Dans les documents qui ont été déposés en cour et ceux que nous vous faisons parvenir, la preuve est à l'effet que la compagnie à numéro 9045-8373 Québec inc. et les Entreprises Belval Blanchard inc. ont leur place d'affaires au 3005, boul. Matte à Brossard (réf. permis de construction, compte de taxes, document des institutions financières etc.)

De plus, les documents provenant du ministère des institutions financières et le tableau produit à la C.S.S.T. par le Groupe Solitec démontrent que les compagnies sont liées puisque monsieur Jean-Claude Blanchard est actionnaire dans les deux compagnies citées ci-dessus.

Le système informatique de l'inspecteur des institutions financières indique qu'il existe plusieurs autres compagnies qui portent des noms qui peuvent porter à confusion. Ainsi co-existent les Entreprises Belval, Blanchard et associés inc. et les Entreprises Belval, Blanchard et Ass.

Le compte de taxes qui a été déposé devant la cour lors du procès est adressé à Les Entreprises Belval Blanchard et Ass. inc. alors que le permis de construction a été émis à Les Constructions Belval inc.

Les personnes rencontrées sur le chantier de construction de la rue Picardie à Brossard (sic) se sont identifiées comme étant Pierre Nantel et Marc Belval surintendants pour le Groupe Solitec. Monsieur Nantel est également actionnaire de 1% des actions de Pete J.C. Électrique et fait partie du Groupe Solitec. (réf. au tableau)

De plus, monsieur Belval était accompagné par son avocat lors de l'inspection du chantier par monsieur Cadieux. Les questions que ce dernier a posées aux personnes en autorité sur le chantier étaient en relation avec une obligation prescrite par le code de sécurité pour les travaux de construction: l'obligation de faire parvenir un avis d'ouverture de chantier dans les délais prescrits à l'article 2.4.1. Nul ne pouvait s'y tromper, il s'agissait d'une question de dérogation. Le rapport de l'inspecteur et son témoignage sont à l'effet que les personnes interrogées ignoraient si le bureau avait fait parvenir l'avis.

Le constat d'infraction a été signifié au siège social des deux compagnies. L'identification de l'entité visée était à faire. (réf. jugements précités)

La compagnie à numéro n'a pas refusé de recevoir le constat d'infraction. Cette dernière aurait pu retourner le constat à la C.S.S.T. ou du moins l'aviser de ce qu'elle prétend maintenant (réf. jugement Praxair)

Des prétentions sont à l'effet que l'erreur est attribuable aux représentations ou à la négligence de la défenderesse créant une confusion pour la poursuivante.
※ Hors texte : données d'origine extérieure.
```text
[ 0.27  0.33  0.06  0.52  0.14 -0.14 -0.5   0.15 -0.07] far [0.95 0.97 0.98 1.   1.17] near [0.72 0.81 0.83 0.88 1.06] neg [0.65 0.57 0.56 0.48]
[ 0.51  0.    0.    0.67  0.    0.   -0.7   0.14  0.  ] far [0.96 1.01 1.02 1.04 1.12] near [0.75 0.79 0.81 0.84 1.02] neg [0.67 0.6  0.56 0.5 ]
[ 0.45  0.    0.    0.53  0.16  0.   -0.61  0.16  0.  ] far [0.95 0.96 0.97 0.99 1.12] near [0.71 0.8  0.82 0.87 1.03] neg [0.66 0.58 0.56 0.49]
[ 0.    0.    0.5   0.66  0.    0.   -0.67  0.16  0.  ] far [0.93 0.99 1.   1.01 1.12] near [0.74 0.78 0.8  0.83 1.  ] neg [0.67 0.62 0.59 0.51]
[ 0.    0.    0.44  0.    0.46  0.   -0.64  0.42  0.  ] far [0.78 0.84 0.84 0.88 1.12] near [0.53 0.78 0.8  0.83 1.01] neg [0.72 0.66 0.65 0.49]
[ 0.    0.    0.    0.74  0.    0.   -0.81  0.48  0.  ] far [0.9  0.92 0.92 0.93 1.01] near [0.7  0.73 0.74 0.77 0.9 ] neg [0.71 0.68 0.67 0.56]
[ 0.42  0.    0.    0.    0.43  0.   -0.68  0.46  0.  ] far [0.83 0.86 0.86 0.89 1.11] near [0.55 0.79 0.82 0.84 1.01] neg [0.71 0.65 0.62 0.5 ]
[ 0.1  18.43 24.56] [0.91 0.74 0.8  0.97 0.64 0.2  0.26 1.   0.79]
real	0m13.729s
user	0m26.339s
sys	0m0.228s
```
Le président de la compagnie à numéro, monsieur Blanchard, la représente dans cette cause. Mais il est aussi actionnaire à 33% dans Les Entreprises Belval Blanchard et Associés inc.

Même le compte de taxes et le permis de construction sont à des noms différents. Ils visent la même adresse de chantier, soit la rue de Picardie, la même adresse de siège social, soit le 3005, Boulevard Matte, mais sont établis au nom de deux compagnies qui existent juridiquement. Il existe même une troisième entreprise qui porte le nom de Les Entreprises Belval, Blanchard et Ass. Monsieur Blanchard est actionnaire de toutes ces compagnies qui, comme on se rappelle, logent tous (sic) au même siège social situé sur le boulevard Matte à Brossard. Celui-ci est aussi actionnaire de la compagnie à numéro 9045-8373 Québec inc.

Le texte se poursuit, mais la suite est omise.